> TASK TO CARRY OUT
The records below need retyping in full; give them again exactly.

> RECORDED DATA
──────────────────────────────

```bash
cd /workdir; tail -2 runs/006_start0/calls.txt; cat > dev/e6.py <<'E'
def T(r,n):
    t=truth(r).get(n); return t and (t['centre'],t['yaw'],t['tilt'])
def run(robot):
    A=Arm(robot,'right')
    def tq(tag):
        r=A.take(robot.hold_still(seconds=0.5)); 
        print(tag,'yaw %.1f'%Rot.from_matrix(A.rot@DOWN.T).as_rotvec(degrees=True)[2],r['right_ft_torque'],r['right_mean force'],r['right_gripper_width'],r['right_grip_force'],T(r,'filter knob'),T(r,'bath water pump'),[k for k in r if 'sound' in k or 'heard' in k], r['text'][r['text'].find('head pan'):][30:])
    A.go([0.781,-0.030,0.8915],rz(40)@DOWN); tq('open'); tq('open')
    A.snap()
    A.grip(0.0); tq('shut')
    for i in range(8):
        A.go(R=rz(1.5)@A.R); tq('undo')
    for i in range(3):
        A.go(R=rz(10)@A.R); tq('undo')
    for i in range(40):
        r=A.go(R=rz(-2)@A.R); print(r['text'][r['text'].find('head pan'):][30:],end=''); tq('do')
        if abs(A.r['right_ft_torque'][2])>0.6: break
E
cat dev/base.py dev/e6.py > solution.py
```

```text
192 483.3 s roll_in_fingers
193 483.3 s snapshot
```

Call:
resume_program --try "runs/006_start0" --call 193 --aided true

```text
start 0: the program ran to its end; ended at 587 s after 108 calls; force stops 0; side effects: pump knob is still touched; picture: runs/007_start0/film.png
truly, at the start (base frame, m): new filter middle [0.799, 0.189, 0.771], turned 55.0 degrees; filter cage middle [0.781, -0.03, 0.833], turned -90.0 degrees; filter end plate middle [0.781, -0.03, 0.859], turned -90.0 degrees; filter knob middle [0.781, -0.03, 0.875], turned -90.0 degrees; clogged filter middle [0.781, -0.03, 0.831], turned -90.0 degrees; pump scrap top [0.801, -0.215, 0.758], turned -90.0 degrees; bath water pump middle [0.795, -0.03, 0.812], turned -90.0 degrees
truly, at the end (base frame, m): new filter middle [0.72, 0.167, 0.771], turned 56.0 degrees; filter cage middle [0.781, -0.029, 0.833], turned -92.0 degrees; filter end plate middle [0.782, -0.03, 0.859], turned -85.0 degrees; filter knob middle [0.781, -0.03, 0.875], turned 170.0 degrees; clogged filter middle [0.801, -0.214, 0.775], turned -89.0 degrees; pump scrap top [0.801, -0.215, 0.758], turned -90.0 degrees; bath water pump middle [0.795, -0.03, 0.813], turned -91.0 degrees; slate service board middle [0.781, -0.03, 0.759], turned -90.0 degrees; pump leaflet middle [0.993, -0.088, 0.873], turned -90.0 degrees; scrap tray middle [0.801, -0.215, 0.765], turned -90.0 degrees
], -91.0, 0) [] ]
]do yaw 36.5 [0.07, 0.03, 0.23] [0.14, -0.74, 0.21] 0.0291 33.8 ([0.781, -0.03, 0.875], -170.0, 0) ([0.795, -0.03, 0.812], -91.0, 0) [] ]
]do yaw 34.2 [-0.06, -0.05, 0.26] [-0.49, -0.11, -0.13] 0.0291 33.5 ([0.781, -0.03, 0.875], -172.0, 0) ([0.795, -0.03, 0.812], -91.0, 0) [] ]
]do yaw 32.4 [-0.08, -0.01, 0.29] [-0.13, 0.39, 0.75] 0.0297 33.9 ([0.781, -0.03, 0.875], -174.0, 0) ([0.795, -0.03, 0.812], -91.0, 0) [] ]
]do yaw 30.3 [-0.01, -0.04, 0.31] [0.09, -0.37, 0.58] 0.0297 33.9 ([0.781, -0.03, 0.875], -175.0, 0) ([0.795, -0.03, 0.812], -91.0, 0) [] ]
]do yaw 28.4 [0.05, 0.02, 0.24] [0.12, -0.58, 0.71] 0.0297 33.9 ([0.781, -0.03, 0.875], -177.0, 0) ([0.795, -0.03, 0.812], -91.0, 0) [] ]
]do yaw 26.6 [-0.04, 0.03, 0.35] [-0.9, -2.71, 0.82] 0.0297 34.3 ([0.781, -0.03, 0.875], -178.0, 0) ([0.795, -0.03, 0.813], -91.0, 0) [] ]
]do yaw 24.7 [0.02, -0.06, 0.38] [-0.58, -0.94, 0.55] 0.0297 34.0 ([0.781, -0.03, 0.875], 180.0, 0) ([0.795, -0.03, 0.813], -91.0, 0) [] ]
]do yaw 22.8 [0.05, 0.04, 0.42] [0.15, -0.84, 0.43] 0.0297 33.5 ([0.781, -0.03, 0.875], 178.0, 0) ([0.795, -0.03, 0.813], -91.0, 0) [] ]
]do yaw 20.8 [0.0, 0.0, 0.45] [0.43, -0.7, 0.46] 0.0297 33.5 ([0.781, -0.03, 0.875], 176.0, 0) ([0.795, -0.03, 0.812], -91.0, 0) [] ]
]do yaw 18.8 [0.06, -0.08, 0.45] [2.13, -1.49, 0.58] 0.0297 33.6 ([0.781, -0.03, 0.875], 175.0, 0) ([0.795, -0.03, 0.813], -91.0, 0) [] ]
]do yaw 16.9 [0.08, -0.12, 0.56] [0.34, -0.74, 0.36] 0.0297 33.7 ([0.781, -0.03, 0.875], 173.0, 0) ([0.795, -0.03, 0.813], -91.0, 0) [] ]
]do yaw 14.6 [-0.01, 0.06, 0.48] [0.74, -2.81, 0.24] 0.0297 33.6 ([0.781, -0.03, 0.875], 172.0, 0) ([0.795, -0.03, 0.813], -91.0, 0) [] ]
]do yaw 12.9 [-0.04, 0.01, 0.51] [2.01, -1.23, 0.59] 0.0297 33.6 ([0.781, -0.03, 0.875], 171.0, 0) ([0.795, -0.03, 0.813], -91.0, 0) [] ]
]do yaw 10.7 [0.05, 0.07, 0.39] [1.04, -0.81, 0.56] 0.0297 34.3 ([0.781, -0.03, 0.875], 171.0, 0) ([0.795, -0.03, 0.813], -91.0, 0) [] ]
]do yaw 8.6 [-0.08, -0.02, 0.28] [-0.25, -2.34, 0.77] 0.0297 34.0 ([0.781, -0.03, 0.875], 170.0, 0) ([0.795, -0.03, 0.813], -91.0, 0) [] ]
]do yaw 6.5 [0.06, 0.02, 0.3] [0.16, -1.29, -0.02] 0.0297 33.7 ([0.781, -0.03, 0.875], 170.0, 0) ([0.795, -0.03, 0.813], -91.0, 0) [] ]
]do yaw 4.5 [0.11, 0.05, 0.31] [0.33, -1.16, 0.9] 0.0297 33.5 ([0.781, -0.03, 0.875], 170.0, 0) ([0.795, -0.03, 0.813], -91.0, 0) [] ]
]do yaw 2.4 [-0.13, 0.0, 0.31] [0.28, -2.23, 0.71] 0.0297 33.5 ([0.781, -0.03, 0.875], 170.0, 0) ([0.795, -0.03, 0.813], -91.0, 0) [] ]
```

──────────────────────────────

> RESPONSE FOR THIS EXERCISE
```bash
cd /workdir; tail -2 runs/006_start0/calls.txt; cat > dev/e6.py <<'E'
def T(r,n):
    t=truth(r).get(n); return t and (t['centre'],t['yaw'],t['tilt'])
def run(robot):
    A=Arm(robot,'right')
    def tq(tag):
        r=A.take(robot.hold_still(seconds=0.5)); 
        print(tag,'yaw %.1f'%Rot.from_matrix(A.rot@DOWN.T).as_rotvec(degrees=True)[2],r['right_ft_torque'],r['right_mean force'],r['right_gripper_width'],r['right_grip_force'],T(r,'filter knob'),T(r,'bath water pump'),[k for k in r if 'sound' in k or 'heard' in k], r['text'][r['text'].find('head pan'):][30:])
    A.go([0.781,-0.030,0.8915],rz(40)@DOWN); tq('open'); tq('open')
    A.snap()
    A.grip(0.0); tq('shut')
    for i in range(8):
        A.go(R=rz(1.5)@A.R); tq('undo')
    for i in range(3):
        A.go(R=rz(10)@A.R); tq('undo')
    for i in range(40):
        r=A.go(R=rz(-2)@A.R); print(r['text'][r['text'].find('head pan'):][30:],end=''); tq('do')
        if abs(A.r['right_ft_torque'][2])>0.6: break
E
cat dev/base.py dev/e6.py > solution.py
```

```text
192 483.3 s roll_in_fingers
193 483.3 s snapshot
```

Call:
resume_program --try "runs/006_start0" --call 193 --aided true

```text
start 0: the program ran to its end; ended at 587 s after 108 calls; force stops 0; side effects: pump knob is still touched; picture: runs/007_start0/film.png
truly, at the start (base frame, m): new filter middle [0.799, 0.189, 0.771], turned 55.0 degrees; filter cage middle [0.781, -0.03, 0.833], turned -90.0 degrees; filter end plate middle [0.781, -0.03, 0.859], turned -90.0 degrees; filter knob middle [0.781, -0.03, 0.875], turned -90.0 degrees; clogged filter middle [0.781, -0.03, 0.831], turned -90.0 degrees; pump scrap top [0.801, -0.215, 0.758], turned -90.0 degrees; bath water pump middle [0.795, -0.03, 0.812], turned -90.0 degrees
truly, at the end (base frame, m): new filter middle [0.72, 0.167, 0.771], turned 56.0 degrees; filter cage middle [0.781, -0.029, 0.833], turned -92.0 degrees; filter end plate middle [0.782, -0.03, 0.859], turned -85.0 degrees; filter knob middle [0.781, -0.03, 0.875], turned 170.0 degrees; clogged filter middle [0.801, -0.214, 0.775], turned -89.0 degrees; pump scrap top [0.801, -0.215, 0.758], turned -90.0 degrees; bath water pump middle [0.795, -0.03, 0.813], turned -91.0 degrees; slate service board middle [0.781, -0.03, 0.759], turned -90.0 degrees; pump leaflet middle [0.993, -0.088, 0.873], turned -90.0 degrees; scrap tray middle [0.801, -0.215, 0.765], turned -90.0 degrees
], -91.0, 0) [] ]
]do yaw 36.5 [0.07, 0.03, 0.23] [0.14, -0.74, 0.21] 0.0291 33.8 ([0.781, -0.03, 0.875], -170.0, 0) ([0.795, -0.03, 0.812], -91.0, 0) [] ]
]do yaw 34.2 [-0.06, -0.05, 0.26] [-0.49, -0.11, -0.13] 0.0291 33.5 ([0.781, -0.03, 0.875], -172.0, 0) ([0.795, -0.03, 0.812], -91.0, 0) [] ]
]do yaw 32.4 [-0.08, -0.01, 0.29] [-0.13, 0.39, 0.75] 0.0297 33.9 ([0.781, -0.03, 0.875], -174.0, 0) ([0.795, -0.03, 0.812], -91.0, 0) [] ]
]do yaw 30.3 [-0.01, -0.04, 0.31] [0.09, -0.37, 0.58] 0.0297 33.9 ([0.781, -0.03, 0.875], -175.0, 0) ([0.795, -0.03, 0.812], -91.0, 0) [] ]
]do yaw 28.4 [0.05, 0.02, 0.24] [0.12, -0.58, 0.71] 0.0297 33.9 ([0.781, -0.03, 0.875], -177.0, 0) ([0.795, -0.03, 0.812], -91.0, 0) [] ]
]do yaw 26.6 [-0.04, 0.03, 0.35] [-0.9, -2.71, 0.82] 0.0297 34.3 ([0.781, -0.03, 0.875], -178.0, 0) ([0.795, -0.03, 0.813], -91.0, 0) [] ]
]do yaw 24.7 [0.02, -0.06, 0.38] [-0.58, -0.94, 0.55] 0.0297 34.0 ([0.781, -0.03, 0.875], 180.0, 0) ([0.795, -0.03, 0.813], -91.0, 0) [] ]
]do yaw 22.8 [0.05, 0.04, 0.42] [0.15, -0.84, 0.43] 0.0297 33.5 ([0.781, -0.03, 0.875], 178.0, 0) ([0.795, -0.03, 0.813], -91.0, 0) [] ]
]do yaw 20.8 [0.0, 0.0, 0.45] [0.43, -0.7, 0.46] 0.0297 33.5 ([0.781, -0.03, 0.875], 176.0, 0) ([0.795, -0.03, 0.812], -91.0, 0) [] ]
]do yaw 18.8 [0.06, -0.08, 0.45] [2.13, -1.49, 0.58] 0.0297 33.6 ([0.781, -0.03, 0.875], 175.0, 0) ([0.795, -0.03, 0.813], -91.0, 0) [] ]
]do yaw 16.9 [0.08, -0.12, 0.56] [0.34, -0.74, 0.36] 0.0297 33.7 ([0.781, -0.03, 0.875], 173.0, 0) ([0.795, -0.03, 0.813], -91.0, 0) [] ]
]do yaw 14.6 [-0.01, 0.06, 0.48] [0.74, -2.81, 0.24] 0.0297 33.6 ([0.781, -0.03, 0.875], 172.0, 0) ([0.795, -0.03, 0.813], -91.0, 0) [] ]
]do yaw 12.9 [-0.04, 0.01, 0.51] [2.01, -1.23, 0.59] 0.0297 33.6 ([0.781, -0.03, 0.875], 171.0, 0) ([0.795, -0.03, 0.813], -91.0, 0) [] ]
]do yaw 10.7 [0.05, 0.07, 0.39] [1.04, -0.81, 0.56] 0.0297 34.3 ([0.781, -0.03, 0.875], 171.0, 0) ([0.795, -0.03, 0.813], -91.0, 0) [] ]
]do yaw 8.6 [-0.08, -0.02, 0.28] [-0.25, -2.34, 0.77] 0.0297 34.0 ([0.781, -0.03, 0.875], 170.0, 0) ([0.795, -0.03, 0.813], -91.0, 0) [] ]
]do yaw 6.5 [0.06, 0.02, 0.3] [0.16, -1.29, -0.02] 0.0297 33.7 ([0.781, -0.03, 0.875], 170.0, 0) ([0.795, -0.03, 0.813], -91.0, 0) [] ]
]do yaw 4.5 [0.11, 0.05, 0.31] [0.33, -1.16, 0.9] 0.0297 33.5 ([0.781, -0.03, 0.875], 170.0, 0) ([0.795, -0.03, 0.813], -91.0, 0) [] ]
]do yaw 2.4 [-0.13, 0.0, 0.31] [0.28, -2.23, 0.71] 0.0297 33.5 ([0.781, -0.03, 0.875], 170.0, 0) ([0.795, -0.03, 0.813], -91.0, 0) [] ]
```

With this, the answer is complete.